Dün yeni eğitim-öğretim yılı başladı… Eğitim hayatım boyunca en çok aklımı meşgul eden konu, her formül, teorik bilgi ezberleme zorunluluğumun ardından “Allah aşkına bunları okul bitince ya da sınavdan sonra bana bir daha kim soracak, ne işime yarayacak…” tarzındaki isyanlardı… Pek çoğunu kimse sormadı ve hiç lazım olmadı; doğru… Eğitim hayatı insanın yaşamında bilinci, aklı ve karakterinin fark edilmeden oluşturulduğu zaman dilimi bence… Matematiğim hep diğer derslere nazaran bir tık zayıftı, sevmeyi bırakın nefret etiğim bile söylenebilir; hiç o alanda bir şey yapmaya yönelmedim. Lise hayatımın en önemli dersi; yaşamımı rakamlar değil harfler ve kelimeler üzerine kuracağım işaretiydi… Bunu o zaman ne kadar anladım bilmiyorum; ama bugün o can sıkıcı matematik formülleri ve problemleriyle uğraşmadığım için çok memnunum. Annemin “Muhasebeci ol” ısrarına bir yerde boyun eğilseydim ki hiç mümkünatı yoktu, muhtemelen iş hayatında mutsuz olurdum… Rakamları görünce daha beynim “Ben bunu yapamam” diye alarm vermeye başlıyor : ) Ama harfler, kelimeler öyle mi? Hayata pek çok hata ve şeyi eksik yapmış olabilirim ancak kendimi yanlış ifade ettiğim veya derdimi doğru olmayan şekilde anlattığım (istisnalar kaideyi bozmaz, onlar tüm toplumsal yargıları yerlere bir eder : ))) vakitler çok azdır. Düzeltmem, yoluna sokmam hep imkan dahilinde olmuştur…
Eğitim hayatına fizik, kimya veya geometriyi öğrenmek amacıyla yaklaşılmamalı… Bence insan kendisini tanımak ve dünyayı anlamak için olabildiğince eğitim deryasından faydalanmalı. Türkiye olarak eğitim fırsatlarımızda pek çok konuda olduğu gibi tıkanıklıklarımız ve çıkmaz sokaklarımız var. Bunun telafisi olarak sorunları kendi çabasıyla çözme ustalığı, çalışkanlıkla ödüllendirilmişiz.
Eğitim ömür boyu sürmesi gereken, sadece okul kurumsallığı altında değil yaşamın her alanında, gelişim algısıyla yaklaşım göstermemiz gereken önemli bir süreç.
Öğrenmeye kapılarımızı, benliğimizi kapattığımız zaman hayat ile bağımızı, yaşamdan zevk almak adına önemli bir çabayı terk etmiş oluruz.

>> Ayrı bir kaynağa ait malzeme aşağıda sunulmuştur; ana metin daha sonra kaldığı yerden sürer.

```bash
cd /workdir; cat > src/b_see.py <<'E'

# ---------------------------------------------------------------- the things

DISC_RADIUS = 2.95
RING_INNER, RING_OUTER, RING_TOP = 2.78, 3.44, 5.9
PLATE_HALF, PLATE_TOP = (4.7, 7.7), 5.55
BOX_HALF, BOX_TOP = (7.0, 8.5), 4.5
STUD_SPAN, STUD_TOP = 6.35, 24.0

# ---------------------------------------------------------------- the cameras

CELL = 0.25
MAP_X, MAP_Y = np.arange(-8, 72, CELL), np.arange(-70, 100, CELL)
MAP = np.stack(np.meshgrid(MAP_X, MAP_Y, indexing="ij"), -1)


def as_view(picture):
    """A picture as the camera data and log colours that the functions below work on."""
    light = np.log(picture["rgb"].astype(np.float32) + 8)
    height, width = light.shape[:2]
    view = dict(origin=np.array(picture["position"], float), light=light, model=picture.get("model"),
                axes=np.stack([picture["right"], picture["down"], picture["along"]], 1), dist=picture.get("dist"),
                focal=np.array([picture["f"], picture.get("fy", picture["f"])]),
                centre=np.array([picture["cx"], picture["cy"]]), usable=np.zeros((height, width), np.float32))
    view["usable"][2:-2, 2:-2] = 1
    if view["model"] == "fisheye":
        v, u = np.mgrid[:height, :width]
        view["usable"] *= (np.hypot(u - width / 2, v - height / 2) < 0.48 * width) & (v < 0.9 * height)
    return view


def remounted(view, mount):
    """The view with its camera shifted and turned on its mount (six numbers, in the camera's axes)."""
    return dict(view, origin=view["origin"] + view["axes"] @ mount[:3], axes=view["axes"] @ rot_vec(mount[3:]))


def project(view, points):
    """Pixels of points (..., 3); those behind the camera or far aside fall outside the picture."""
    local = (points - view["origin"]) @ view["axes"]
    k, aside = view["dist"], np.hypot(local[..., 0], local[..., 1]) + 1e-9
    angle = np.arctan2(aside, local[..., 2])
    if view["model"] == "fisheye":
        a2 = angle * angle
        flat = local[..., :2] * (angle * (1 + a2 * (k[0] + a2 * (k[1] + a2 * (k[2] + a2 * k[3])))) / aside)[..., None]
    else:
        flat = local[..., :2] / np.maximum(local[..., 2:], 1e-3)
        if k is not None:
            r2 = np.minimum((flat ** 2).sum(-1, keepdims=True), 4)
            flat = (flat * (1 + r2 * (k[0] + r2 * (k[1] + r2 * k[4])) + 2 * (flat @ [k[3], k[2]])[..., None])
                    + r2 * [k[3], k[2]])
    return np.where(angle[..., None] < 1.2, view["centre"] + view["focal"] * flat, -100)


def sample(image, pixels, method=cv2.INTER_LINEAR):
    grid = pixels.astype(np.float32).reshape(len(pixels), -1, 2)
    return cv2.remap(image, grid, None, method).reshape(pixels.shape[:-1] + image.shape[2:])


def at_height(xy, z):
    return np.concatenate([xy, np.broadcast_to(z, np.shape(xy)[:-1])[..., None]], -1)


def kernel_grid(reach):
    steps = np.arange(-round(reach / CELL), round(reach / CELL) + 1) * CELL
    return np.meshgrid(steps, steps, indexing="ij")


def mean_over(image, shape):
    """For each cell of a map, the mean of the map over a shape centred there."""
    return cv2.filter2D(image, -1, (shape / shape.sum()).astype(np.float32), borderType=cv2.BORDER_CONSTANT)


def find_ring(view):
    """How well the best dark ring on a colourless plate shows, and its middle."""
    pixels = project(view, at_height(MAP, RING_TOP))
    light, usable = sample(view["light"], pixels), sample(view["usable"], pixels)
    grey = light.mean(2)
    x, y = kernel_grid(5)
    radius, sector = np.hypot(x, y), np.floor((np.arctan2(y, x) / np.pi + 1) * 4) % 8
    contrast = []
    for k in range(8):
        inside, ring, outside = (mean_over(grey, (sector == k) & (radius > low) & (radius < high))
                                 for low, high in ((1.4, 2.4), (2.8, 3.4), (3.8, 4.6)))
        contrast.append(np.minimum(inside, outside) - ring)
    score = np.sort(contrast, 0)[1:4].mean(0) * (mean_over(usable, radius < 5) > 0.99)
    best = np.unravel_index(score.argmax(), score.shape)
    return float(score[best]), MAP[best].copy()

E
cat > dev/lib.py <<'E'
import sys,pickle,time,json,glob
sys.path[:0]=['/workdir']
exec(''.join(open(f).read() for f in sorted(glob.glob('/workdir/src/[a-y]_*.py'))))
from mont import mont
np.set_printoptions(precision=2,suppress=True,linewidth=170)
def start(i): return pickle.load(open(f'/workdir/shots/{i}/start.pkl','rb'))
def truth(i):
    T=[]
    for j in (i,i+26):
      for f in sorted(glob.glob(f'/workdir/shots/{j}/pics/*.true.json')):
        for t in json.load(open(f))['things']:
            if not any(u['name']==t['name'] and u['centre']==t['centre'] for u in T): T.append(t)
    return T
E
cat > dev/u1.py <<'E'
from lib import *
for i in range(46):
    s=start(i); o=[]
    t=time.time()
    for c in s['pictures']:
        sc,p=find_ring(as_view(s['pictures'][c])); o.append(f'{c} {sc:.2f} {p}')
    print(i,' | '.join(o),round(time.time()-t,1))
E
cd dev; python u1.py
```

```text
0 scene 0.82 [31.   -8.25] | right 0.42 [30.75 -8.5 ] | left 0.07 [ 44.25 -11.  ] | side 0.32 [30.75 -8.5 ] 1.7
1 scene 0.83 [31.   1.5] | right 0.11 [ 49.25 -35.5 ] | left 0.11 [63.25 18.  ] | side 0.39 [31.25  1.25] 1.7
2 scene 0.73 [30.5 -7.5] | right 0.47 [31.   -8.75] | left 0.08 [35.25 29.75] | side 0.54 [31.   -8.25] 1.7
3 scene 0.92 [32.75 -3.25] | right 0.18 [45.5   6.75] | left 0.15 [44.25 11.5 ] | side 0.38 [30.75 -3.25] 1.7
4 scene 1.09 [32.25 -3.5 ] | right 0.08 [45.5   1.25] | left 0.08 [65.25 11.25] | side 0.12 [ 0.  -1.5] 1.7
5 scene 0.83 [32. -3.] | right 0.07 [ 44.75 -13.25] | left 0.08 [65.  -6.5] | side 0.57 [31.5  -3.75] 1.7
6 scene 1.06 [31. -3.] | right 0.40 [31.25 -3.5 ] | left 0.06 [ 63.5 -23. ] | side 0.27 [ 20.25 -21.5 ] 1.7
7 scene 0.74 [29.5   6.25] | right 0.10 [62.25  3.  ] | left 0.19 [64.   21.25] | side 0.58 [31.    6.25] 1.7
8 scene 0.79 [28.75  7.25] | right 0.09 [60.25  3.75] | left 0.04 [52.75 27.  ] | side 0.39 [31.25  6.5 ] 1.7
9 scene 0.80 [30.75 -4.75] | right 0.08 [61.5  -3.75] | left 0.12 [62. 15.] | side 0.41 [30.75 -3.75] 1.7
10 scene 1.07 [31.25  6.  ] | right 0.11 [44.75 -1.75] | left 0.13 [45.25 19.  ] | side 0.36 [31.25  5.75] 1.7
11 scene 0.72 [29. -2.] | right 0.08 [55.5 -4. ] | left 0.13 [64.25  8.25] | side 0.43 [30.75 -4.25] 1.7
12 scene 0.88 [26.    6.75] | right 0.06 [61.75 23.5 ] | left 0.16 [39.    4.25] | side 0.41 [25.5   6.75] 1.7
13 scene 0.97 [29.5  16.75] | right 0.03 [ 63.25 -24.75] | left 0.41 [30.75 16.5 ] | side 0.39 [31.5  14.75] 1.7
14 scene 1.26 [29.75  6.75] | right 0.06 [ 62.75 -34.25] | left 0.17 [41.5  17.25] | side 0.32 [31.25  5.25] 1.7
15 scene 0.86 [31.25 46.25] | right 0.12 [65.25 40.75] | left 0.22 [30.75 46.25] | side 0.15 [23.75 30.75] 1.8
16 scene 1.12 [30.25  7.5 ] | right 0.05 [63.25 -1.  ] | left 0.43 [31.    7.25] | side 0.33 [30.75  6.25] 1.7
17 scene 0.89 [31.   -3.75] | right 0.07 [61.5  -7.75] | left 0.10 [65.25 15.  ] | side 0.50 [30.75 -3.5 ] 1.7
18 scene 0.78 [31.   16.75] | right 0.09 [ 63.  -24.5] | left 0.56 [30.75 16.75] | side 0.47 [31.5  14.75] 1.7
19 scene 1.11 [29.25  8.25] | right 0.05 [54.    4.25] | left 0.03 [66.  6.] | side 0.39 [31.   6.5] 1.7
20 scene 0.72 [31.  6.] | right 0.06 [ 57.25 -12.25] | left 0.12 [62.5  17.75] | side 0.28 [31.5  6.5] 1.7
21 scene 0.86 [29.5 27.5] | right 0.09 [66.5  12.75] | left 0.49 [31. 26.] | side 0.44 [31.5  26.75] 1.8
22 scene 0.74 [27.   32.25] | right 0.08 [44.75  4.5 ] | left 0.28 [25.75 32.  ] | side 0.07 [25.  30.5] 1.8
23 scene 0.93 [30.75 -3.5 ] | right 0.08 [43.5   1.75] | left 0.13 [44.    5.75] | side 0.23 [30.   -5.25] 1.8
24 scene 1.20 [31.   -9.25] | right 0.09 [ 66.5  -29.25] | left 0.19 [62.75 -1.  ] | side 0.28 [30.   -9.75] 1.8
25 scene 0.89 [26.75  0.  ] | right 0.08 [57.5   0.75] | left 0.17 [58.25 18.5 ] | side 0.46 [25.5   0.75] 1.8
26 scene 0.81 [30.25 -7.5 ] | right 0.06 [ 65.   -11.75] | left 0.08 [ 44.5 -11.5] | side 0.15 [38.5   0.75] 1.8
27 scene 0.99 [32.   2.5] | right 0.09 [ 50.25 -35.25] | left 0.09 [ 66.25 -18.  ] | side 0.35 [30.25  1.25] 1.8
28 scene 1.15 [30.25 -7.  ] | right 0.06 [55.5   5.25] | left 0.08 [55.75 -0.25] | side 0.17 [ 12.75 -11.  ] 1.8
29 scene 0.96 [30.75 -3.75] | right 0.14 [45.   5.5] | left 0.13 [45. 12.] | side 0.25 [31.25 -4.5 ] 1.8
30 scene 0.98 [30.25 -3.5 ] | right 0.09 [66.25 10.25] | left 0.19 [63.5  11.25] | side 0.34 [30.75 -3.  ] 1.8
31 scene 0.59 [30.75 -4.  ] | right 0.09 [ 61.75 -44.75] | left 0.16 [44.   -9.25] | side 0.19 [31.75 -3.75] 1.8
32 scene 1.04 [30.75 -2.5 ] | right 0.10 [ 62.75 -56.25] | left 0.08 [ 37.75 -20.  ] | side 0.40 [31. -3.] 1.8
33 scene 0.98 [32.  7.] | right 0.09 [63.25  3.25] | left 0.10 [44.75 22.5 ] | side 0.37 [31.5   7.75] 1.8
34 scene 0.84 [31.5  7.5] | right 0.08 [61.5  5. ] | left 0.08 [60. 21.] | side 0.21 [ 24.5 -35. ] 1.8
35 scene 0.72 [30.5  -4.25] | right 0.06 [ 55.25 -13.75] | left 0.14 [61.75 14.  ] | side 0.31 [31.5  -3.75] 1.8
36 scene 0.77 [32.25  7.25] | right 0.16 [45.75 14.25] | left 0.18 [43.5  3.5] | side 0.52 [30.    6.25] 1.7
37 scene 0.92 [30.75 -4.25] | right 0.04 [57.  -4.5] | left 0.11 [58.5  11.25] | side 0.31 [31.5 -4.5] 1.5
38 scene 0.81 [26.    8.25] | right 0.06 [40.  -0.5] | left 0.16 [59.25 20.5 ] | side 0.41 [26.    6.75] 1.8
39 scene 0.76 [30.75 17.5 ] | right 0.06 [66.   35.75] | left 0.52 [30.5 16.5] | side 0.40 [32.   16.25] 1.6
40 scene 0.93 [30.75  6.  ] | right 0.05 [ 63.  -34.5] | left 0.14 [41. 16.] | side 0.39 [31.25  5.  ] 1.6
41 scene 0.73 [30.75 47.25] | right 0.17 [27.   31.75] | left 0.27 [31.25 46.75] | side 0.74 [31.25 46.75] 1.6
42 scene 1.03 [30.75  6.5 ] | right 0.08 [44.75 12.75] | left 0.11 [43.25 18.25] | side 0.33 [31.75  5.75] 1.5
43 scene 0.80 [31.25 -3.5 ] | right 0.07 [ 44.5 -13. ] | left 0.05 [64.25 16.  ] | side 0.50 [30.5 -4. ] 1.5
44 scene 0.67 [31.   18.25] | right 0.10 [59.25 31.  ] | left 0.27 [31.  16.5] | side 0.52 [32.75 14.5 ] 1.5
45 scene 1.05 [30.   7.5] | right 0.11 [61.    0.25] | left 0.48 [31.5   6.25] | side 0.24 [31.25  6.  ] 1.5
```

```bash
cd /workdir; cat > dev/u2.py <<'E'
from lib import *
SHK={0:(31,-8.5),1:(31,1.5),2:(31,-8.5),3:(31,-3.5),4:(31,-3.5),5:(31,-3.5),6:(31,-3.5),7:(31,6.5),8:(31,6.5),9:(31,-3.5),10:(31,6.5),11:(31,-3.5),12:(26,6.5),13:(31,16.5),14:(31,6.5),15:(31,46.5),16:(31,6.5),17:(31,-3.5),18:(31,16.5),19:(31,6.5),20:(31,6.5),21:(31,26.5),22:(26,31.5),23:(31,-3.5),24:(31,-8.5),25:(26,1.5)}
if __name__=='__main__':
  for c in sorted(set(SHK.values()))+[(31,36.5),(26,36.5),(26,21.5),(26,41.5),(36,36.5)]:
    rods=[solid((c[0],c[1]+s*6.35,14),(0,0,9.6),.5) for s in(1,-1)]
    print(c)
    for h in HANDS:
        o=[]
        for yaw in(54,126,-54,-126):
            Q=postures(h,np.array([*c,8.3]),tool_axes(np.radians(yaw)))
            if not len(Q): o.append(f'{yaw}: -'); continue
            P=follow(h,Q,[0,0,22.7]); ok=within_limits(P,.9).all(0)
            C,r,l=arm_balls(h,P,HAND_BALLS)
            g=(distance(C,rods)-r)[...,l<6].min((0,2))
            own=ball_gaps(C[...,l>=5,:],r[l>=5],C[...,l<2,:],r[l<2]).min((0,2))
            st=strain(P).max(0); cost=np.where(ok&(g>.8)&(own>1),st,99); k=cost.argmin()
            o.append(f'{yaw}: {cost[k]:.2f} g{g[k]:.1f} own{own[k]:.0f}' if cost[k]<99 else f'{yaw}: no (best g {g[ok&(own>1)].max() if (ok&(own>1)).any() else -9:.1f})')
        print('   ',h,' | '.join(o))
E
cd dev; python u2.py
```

Derslerinize çalışın bu önemli ama ne olur dünyayı ve hayatı tanımak adına bol bol kitap okuyun. Eğitim, gelişimle desteklenmediği sürece insanda hep bir şeyler eksik, tamamlanamamış vaziyette kalır.
Yeni eğitim-öğretim yılı hayırlı ve bol kitaplı olsun; romanlar, hikayeler, şiirler hayatınızdan eksik olmasın…
GÜNÜN SÖZÜ…
Bir Hint masalına göre; Kedi korkusundan devamlı endişe içinde yaşayan bir fare vardır.
Büyücünün biri fareye acır ve onu bir kediye dönüştürür. Fare, kedi olmaktan son derece mutlu olacağı yerde bu kez de köpekten korkmaya başlar. Büyücü bu kez onu bir kaplana dönüştürür. Kaplan olan fare, sevineceği yerde avcıdan korkmaya baslar.
Büyücü bakar ki, ne yaparsa yapsın farenin korkusunu yenmeye imkân yok. Onu eski haline döndürür.
Ve der ki: “Sen cesaretsiz ve korkak birisin. Sende sadece bir farenin yüreği var. O yüzden ben sana yardım edemem.”
Ünlü yazar Shakespeare, bu konuda söyle diyor:
“İnsanların çoğu sevmekten korkuyor, kaybetmekten korktuğu için.
Düşünmekten korkuyor, sorumluluk getireceği için.
Konuşmaktan korkuyor, eleştirilmekten korktuğu için.
Yaşlanmaktan korkuyor, yaşının kıymetini bilmediği için.
Unutulmaktan korkuyor, dünyaya iyi bir şey vermediği için.
Ve ölmekten korkuyor, aslında yaşamayı bilmediği için.”